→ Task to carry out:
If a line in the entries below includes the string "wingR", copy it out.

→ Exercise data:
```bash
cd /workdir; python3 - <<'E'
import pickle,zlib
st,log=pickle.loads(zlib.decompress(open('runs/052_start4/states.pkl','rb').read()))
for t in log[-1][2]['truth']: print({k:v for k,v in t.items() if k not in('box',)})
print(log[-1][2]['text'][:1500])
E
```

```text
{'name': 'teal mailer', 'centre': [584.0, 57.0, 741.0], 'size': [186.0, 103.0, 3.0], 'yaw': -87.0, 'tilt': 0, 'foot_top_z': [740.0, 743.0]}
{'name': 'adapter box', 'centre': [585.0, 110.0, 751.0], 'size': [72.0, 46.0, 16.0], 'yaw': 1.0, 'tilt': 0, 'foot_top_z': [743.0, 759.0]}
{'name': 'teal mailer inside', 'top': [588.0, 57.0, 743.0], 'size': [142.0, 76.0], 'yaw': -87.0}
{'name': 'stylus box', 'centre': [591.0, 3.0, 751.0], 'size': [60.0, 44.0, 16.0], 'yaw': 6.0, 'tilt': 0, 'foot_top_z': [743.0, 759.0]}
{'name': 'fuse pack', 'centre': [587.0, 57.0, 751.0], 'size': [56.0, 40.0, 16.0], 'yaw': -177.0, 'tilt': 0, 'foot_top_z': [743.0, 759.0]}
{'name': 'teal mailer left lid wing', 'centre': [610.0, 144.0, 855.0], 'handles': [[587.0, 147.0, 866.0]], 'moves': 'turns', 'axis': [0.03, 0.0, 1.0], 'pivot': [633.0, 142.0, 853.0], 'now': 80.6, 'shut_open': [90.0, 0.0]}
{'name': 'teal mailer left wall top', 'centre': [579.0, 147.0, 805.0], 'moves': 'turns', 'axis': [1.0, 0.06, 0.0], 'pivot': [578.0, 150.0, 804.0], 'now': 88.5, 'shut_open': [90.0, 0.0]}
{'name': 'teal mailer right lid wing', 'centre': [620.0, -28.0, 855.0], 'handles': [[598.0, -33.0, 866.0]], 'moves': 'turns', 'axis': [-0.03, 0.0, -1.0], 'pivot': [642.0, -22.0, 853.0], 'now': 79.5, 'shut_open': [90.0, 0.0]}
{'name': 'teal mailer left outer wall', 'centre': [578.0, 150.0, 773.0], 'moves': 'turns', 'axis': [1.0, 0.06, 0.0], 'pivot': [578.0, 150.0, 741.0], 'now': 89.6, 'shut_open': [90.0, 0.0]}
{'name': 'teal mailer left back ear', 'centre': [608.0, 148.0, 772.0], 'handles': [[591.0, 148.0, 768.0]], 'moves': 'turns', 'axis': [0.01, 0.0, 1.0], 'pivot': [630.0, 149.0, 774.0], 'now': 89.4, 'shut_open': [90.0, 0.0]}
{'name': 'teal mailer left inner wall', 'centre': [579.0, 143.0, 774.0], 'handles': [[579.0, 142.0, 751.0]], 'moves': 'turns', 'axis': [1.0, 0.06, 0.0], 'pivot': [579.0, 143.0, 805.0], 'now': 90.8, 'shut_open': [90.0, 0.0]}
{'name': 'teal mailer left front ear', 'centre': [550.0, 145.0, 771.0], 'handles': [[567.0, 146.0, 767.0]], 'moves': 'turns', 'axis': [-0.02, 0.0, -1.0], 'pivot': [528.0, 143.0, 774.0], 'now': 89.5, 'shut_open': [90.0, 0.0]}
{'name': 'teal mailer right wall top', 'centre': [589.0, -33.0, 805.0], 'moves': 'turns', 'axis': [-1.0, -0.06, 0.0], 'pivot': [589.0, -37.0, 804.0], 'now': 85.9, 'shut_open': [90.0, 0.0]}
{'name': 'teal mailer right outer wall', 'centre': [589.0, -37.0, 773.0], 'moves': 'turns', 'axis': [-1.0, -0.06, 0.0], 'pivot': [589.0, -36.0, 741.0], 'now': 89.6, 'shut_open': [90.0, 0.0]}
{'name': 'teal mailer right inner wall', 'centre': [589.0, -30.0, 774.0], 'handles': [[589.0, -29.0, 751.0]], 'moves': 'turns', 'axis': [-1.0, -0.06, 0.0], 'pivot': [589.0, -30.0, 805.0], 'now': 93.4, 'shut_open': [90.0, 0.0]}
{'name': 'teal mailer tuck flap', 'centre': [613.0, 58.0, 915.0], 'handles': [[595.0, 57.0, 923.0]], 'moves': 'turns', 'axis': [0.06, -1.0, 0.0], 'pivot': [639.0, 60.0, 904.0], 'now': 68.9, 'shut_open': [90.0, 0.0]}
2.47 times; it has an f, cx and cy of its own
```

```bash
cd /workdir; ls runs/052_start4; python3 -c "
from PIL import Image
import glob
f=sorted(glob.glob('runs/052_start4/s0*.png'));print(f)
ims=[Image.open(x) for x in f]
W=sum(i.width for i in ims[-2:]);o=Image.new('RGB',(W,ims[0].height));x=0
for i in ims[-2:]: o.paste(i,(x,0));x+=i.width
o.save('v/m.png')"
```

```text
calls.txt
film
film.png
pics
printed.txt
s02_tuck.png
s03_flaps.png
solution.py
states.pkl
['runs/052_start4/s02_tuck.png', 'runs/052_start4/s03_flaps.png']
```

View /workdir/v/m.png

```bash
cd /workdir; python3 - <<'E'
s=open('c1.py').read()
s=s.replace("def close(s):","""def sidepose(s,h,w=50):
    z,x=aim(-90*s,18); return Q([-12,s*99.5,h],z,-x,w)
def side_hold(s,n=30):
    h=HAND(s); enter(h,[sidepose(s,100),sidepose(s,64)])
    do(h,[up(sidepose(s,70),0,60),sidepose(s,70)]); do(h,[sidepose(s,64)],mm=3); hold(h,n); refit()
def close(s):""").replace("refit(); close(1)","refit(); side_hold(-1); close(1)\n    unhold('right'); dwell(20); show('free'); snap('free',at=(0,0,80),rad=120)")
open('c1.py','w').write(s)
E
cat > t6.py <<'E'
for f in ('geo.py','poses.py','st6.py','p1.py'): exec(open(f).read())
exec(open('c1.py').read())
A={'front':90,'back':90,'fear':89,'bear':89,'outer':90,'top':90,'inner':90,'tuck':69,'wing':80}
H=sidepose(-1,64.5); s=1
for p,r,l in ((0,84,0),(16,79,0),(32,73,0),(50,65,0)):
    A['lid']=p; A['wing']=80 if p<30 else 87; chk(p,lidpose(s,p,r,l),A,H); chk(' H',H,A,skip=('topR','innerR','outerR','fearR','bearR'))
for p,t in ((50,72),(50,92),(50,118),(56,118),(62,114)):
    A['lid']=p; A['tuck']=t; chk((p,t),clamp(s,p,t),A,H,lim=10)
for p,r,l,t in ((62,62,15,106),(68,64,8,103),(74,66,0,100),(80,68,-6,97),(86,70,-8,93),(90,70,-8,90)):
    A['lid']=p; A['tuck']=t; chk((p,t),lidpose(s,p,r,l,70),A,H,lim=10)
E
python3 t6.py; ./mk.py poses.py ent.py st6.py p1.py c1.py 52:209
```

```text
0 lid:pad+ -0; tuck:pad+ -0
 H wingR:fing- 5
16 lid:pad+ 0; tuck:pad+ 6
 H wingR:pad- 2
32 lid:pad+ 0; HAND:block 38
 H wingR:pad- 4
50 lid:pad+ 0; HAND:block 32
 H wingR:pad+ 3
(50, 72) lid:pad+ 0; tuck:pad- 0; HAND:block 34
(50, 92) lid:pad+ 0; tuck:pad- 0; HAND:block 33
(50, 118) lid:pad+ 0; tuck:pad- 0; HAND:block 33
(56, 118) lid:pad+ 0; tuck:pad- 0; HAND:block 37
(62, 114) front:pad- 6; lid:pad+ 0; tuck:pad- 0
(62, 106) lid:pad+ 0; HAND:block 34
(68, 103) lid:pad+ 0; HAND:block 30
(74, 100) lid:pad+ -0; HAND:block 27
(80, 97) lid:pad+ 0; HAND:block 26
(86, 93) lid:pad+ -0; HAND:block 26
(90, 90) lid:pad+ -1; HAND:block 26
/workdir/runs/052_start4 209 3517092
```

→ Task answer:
 H wingR:fing- 5
 H wingR:pad- 2
 H wingR:pad- 4
 H wingR:pad+ 3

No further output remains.